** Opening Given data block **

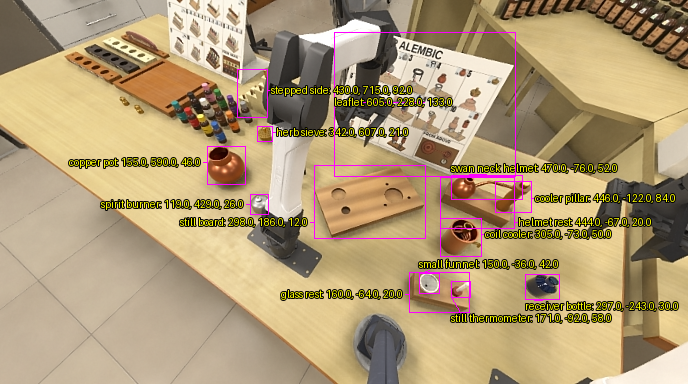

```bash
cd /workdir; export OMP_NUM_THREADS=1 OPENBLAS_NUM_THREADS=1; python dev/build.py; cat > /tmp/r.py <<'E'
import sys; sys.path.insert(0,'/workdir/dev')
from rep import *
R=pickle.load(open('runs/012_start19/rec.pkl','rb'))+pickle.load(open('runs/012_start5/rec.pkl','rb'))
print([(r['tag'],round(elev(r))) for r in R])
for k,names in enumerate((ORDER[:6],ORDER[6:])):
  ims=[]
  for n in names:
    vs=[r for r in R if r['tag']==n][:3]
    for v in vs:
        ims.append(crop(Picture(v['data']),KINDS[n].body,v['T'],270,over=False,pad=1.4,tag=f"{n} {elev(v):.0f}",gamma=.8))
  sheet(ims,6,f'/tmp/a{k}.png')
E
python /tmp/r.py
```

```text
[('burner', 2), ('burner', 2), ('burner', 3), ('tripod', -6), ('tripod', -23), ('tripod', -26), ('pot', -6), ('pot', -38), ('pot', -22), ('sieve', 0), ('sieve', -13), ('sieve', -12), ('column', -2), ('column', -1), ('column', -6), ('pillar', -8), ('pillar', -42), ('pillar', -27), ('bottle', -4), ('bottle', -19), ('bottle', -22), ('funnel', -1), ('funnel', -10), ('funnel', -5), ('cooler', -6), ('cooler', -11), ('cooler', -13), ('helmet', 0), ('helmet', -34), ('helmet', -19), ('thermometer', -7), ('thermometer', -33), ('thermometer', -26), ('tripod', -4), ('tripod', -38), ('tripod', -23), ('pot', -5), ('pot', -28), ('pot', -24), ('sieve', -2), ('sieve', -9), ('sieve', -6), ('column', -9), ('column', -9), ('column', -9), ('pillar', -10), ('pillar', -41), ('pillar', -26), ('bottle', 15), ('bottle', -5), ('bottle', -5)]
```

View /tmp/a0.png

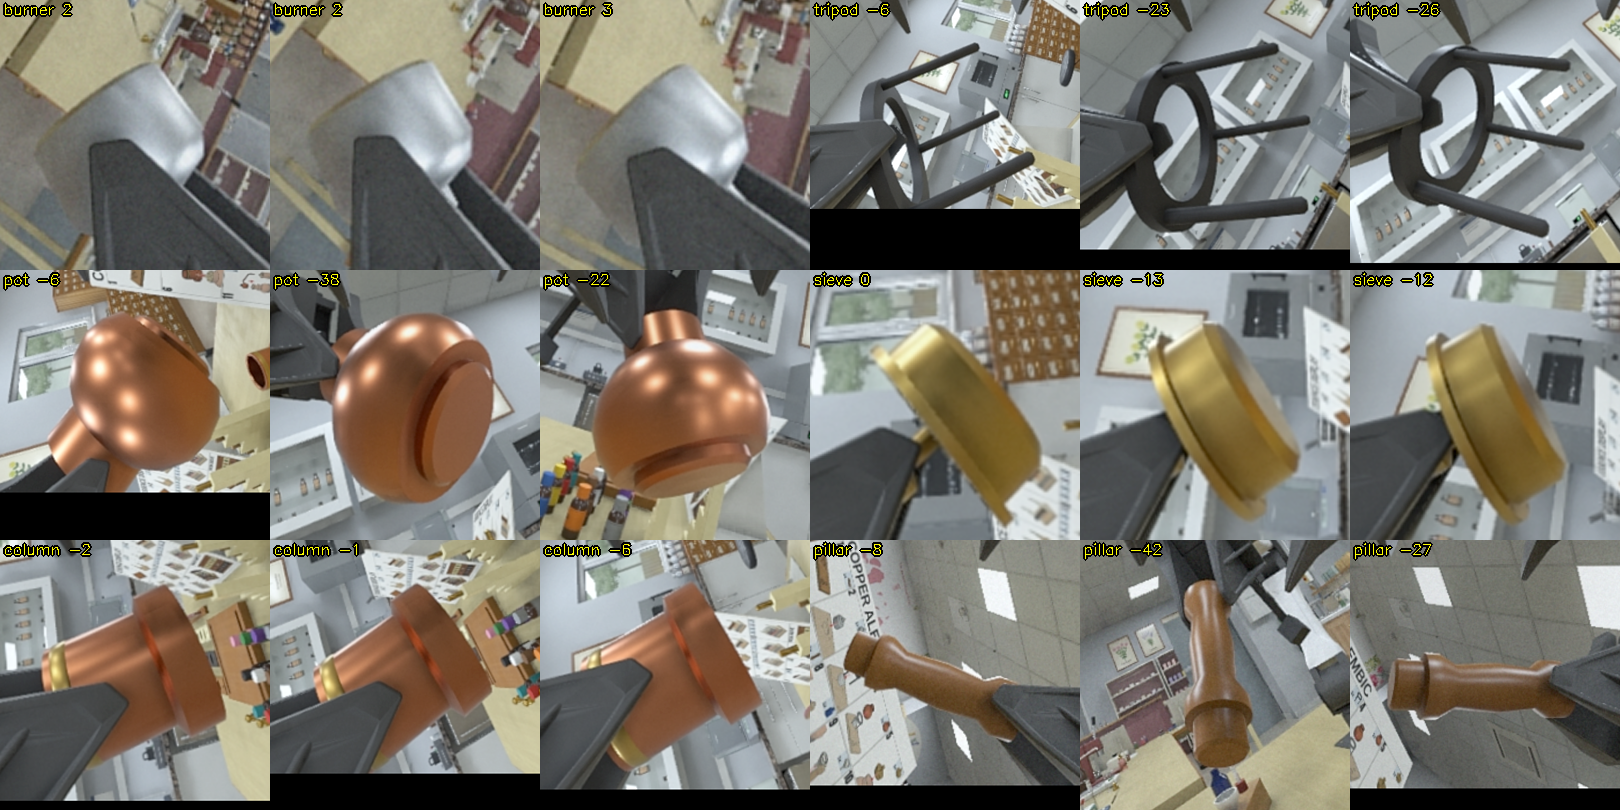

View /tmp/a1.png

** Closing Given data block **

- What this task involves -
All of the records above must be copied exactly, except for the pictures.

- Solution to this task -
```bash
cd /workdir; export OMP_NUM_THREADS=1 OPENBLAS_NUM_THREADS=1; python dev/build.py; cat > /tmp/r.py <<'E'
import sys; sys.path.insert(0,'/workdir/dev')
from rep import *
R=pickle.load(open('runs/012_start19/rec.pkl','rb'))+pickle.load(open('runs/012_start5/rec.pkl','rb'))
print([(r['tag'],round(elev(r))) for r in R])
for k,names in enumerate((ORDER[:6],ORDER[6:])):
  ims=[]
  for n in names:
    vs=[r for r in R if r['tag']==n][:3]
    for v in vs:
        ims.append(crop(Picture(v['data']),KINDS[n].body,v['T'],270,over=False,pad=1.4,tag=f"{n} {elev(v):.0f}",gamma=.8))
  sheet(ims,6,f'/tmp/a{k}.png')
E
python /tmp/r.py
```

```text
[('burner', 2), ('burner', 2), ('burner', 3), ('tripod', -6), ('tripod', -23), ('tripod', -26), ('pot', -6), ('pot', -38), ('pot', -22), ('sieve', 0), ('sieve', -13), ('sieve', -12), ('column', -2), ('column', -1), ('column', -6), ('pillar', -8), ('pillar', -42), ('pillar', -27), ('bottle', -4), ('bottle', -19), ('bottle', -22), ('funnel', -1), ('funnel', -10), ('funnel', -5), ('cooler', -6), ('cooler', -11), ('cooler', -13), ('helmet', 0), ('helmet', -34), ('helmet', -19), ('thermometer', -7), ('thermometer', -33), ('thermometer', -26), ('tripod', -4), ('tripod', -38), ('tripod', -23), ('pot', -5), ('pot', -28), ('pot', -24), ('sieve', -2), ('sieve', -9), ('sieve', -6), ('column', -9), ('column', -9), ('column', -9), ('pillar', -10), ('pillar', -41), ('pillar', -26), ('bottle', 15), ('bottle', -5), ('bottle', -5)]
```

View /tmp/a0.png


View /tmp/a1.png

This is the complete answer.